Wednesday, February 15, 2012

Sviatoslav Richter: At Carnegie Hall Volume II, 1960


This solo piano album captures a complete live performance from October 25, 1960, when the celebrated Ukranian pianist Sviatoslav Richter came to the United States by a special arrangement between a Soviet media company and the American Recording Artist Music Corporation. The liner notes say that Richter's tour was originally proposed as a gesture of diplomatic goodwill that would coincide with a visit by then-president Khrushchev, and it was in that way that he came to the U.S. in the same year that he first performed west of the Soviet Union. Richter played five concerts at Carnegie Hall which won wide critical acclaim and apparently made a big impression on the American classical music community. According to the liner notes, Columbia planned to release recordings of all five concerts, but I'm only aware of three concerts that were released in their entirety, the others being an all Beethoven set (Volume 1) and a performance of compositions by Beethoven and Rachmaninoff (Volume 3.) I'm given to understand that Volume 2 is the most sought after in the series. The sound on this album is clearly live and even a little bit raw in parts, but there is an energy and charm on this recording that I haven't found in many albums that were recorded in state of the art studios.

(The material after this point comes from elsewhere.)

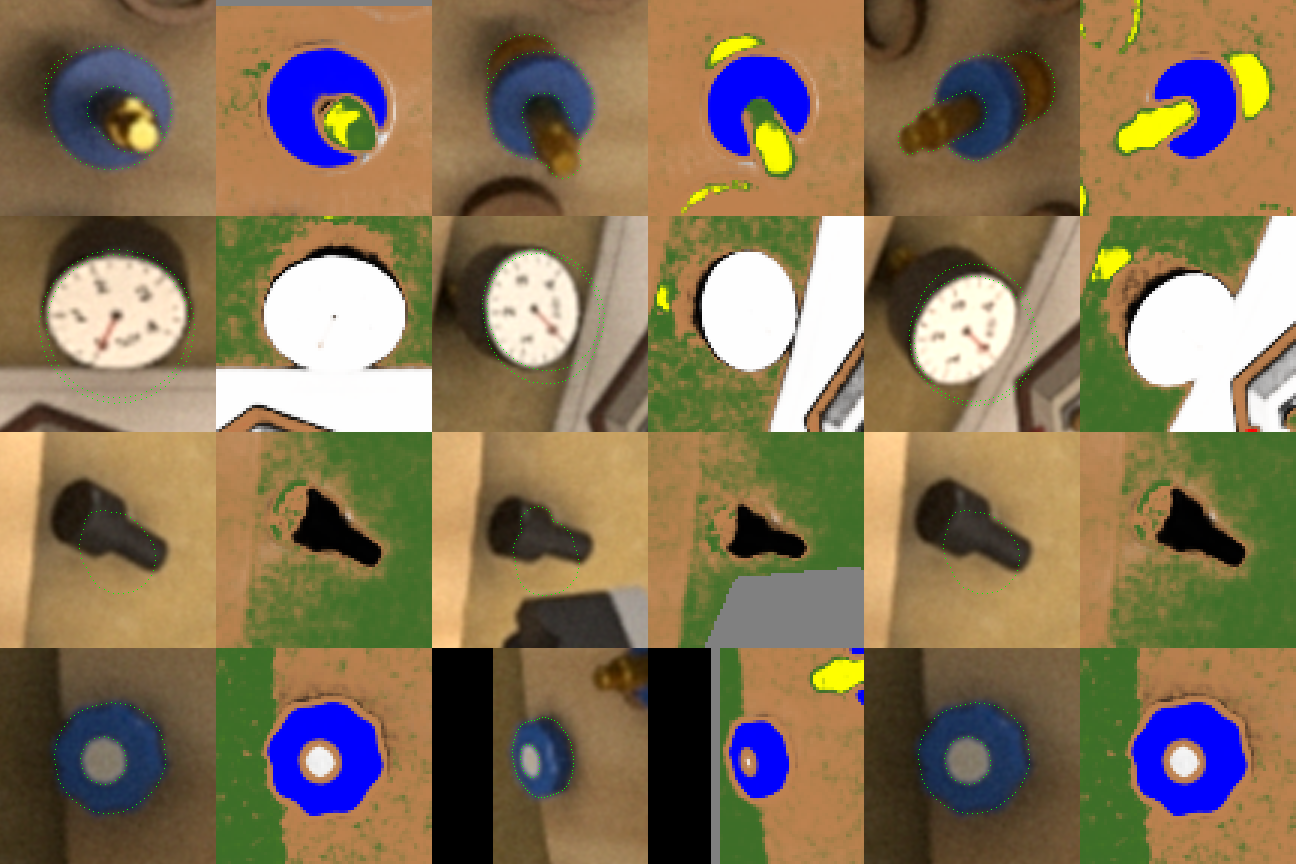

Richter's reputation apparently preceded him in the U.S. and his concerts were highly anticipated, with musicians and music lovers alike flocking to Carnegie Hall to experience his musical mastery firsthand. According to all the news articles excerpted in the liner notes, the audience reaction after the fact was even more enthusiastic. In reference to this specific performance, one critic reported hearing "a new and great Debussy." If you listen, I'm sure you'll be able to hear the magic that these critics were describing, but I also read the amazement in these reviews as reactions to how deeply this Soviet pianist shared their aesthetic preferences. I can't imagine that the optimistic possibilities entailed in this moment were lost on many of the audience members, and I like to think that it accounts for at least a small part of the joy in their applause.

I'm sure there are a lot of different ways to explain what happened in the intervening years between this concert and the Cuban Missile Crisis, but in any case the event demonstrates the irrationality of mass fear that plagues many modern societies in which too many people religiously integrate official narratives into their worldviews. This concert showed that at least some Americans were starting to see through the haze of 1950's anti-communist propaganda. Some say that music is a universal language, but more to the point, it's hard to control how other people interpret it. If in the Soviet Union Richter had any patriotic value as a living national treasure, in the U.S. he was a symbol of how through music, our humanity can disrupt our political tensions. But just two years later, (the Missile Crisis coincided with the two-year anniversary of this concert,) this moment of coming together was swallowed up when Kennedy and Khrushchev himself, neither of whom desired the annihilation of the human race in any way, brought the world closer to destruction than it's ever been.

It seems like an example of convention getting in the way of rational behavior, of bureaucracy taking on a life of its own. But as much as the political system created the crisis, such a standoff would not have been conceivable had Americans not consented to our militaristic brand of diplomacy out of fear. The government sought to manufacture consent through propaganda, but it ended up buying its own story and getting sucked into the panic. This is why fear on a big scale is dangerous, because people can help create it but not control it. Today, some people are a little better informed and more cynical, and it seems like more than before, leaders who spin webs of lies for political purposes lose the trust of many of their citizens. Still, as we can see this very moment in Russia, it takes more than just recognizing a leadership problem to root it out.